Unless you'd been grounded for a week and sent to Great Uncle Barney's lake cabin in the Ozarks because you and your shitty twin sister couldn't stop fighting and ended up wrestling in a pig pen over who hogged the shower.
And the couch.
And the backseat.
And the bedroom.
And the radio.
And so on until Grampa had dragged them out of his distressed sow's pen and all the way into the living room as a small, gassy dog bounded around their feet. As angry as he was, Grandpa had to congratulate Dollface on her far cradle pinning combination and tight ankle pick, but quickly regained his senses, willow wand in hand.

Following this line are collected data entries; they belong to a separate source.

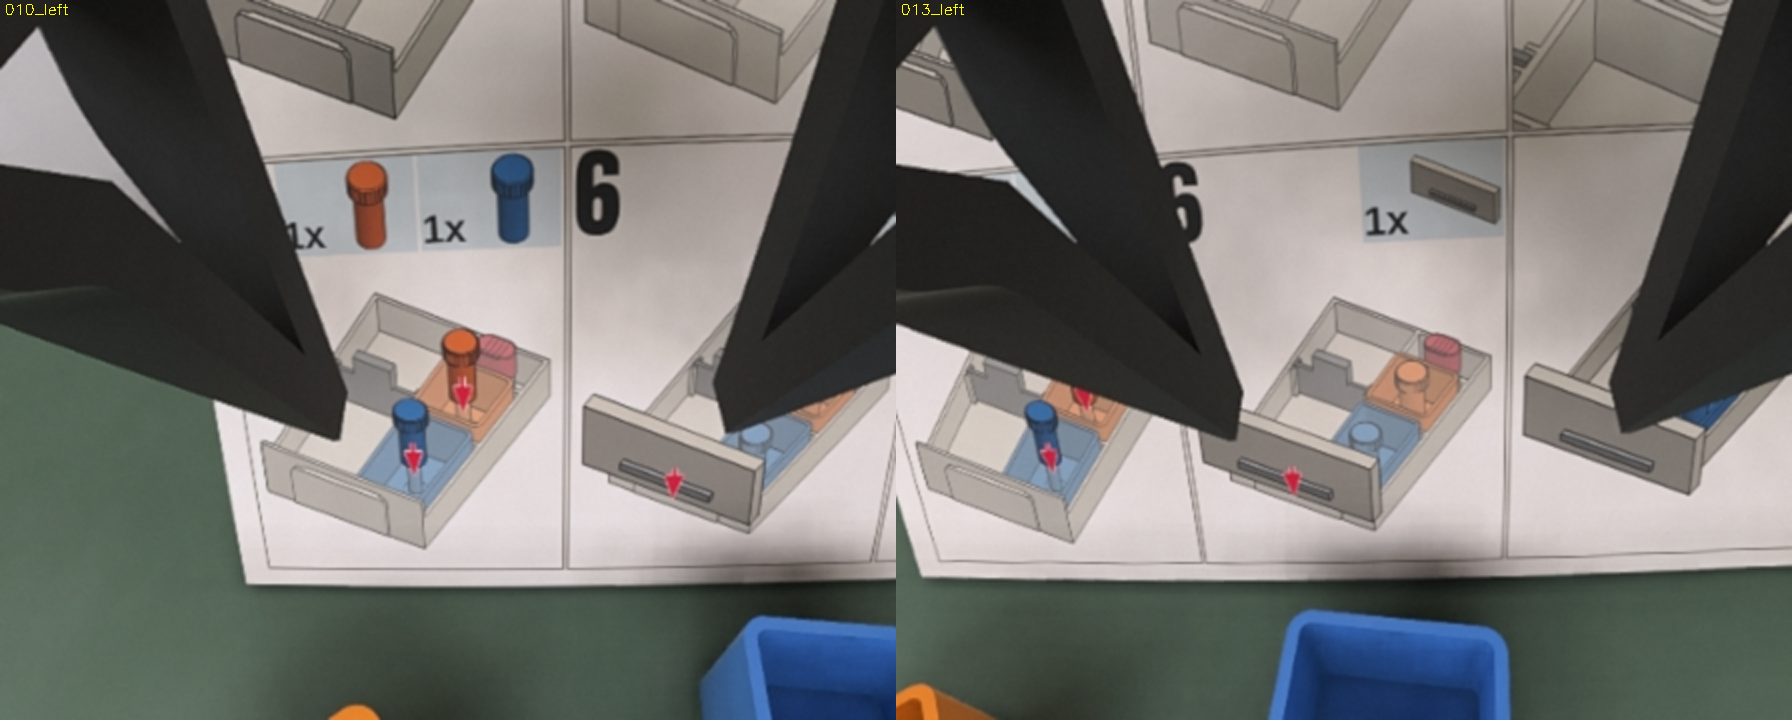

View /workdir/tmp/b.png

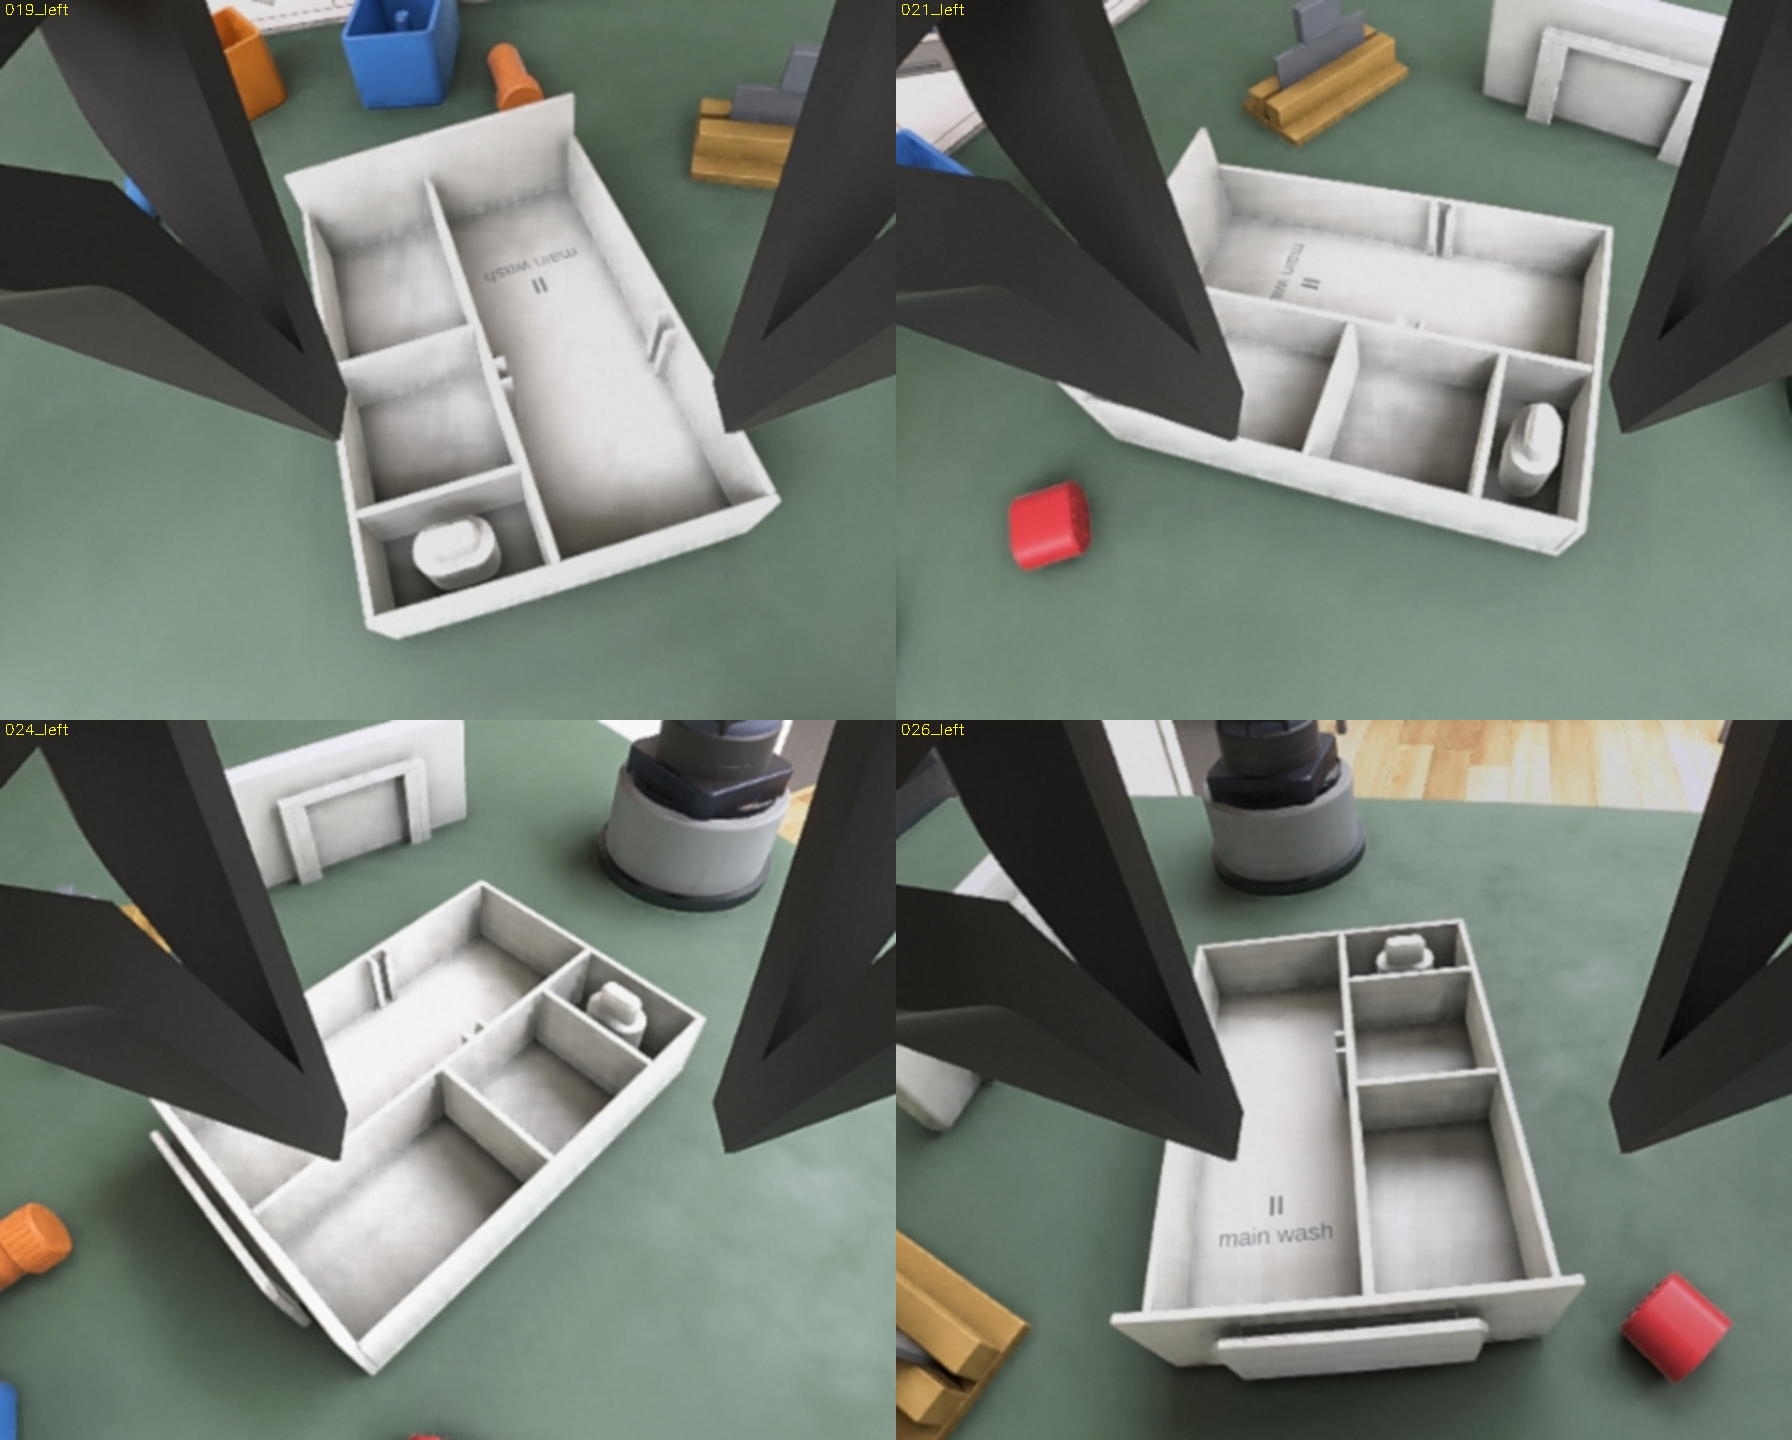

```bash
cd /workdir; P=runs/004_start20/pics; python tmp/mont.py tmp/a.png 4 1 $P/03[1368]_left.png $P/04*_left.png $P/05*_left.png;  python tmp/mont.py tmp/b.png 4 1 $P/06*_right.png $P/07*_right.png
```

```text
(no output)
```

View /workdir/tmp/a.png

Gramma was even more pissed, as the squealing girls had scrambled to evade punishment inside the house, tracking mud all the way from the backdoor to the front, ruining the freshly cleaned kitchen linoleum, hallway floorboards, and the living room wall-to-wall carpet was fucked.
And guess who had to clean it up?
Not her!
Making the shameful trip out the door for a last minute trip to Barney's all the more embarrassing.
Gramma scolded all three, Courage still yapping and bounding around, tracking even more mud as he did, and made all of them get showers.
Via hose.
Outside.
Regina wailed the entire time as she was power washed with a garden hose, frizzy perm ruined. Dollface stood and glared, getting a third scolding from Michael behind her eyes as she got an ice-cold bucket of water to the face.
The twins were now to be sent to Great Uncle Barney's for a week as punishment, all chores done would make up for Dollface's recent tardiness and absences.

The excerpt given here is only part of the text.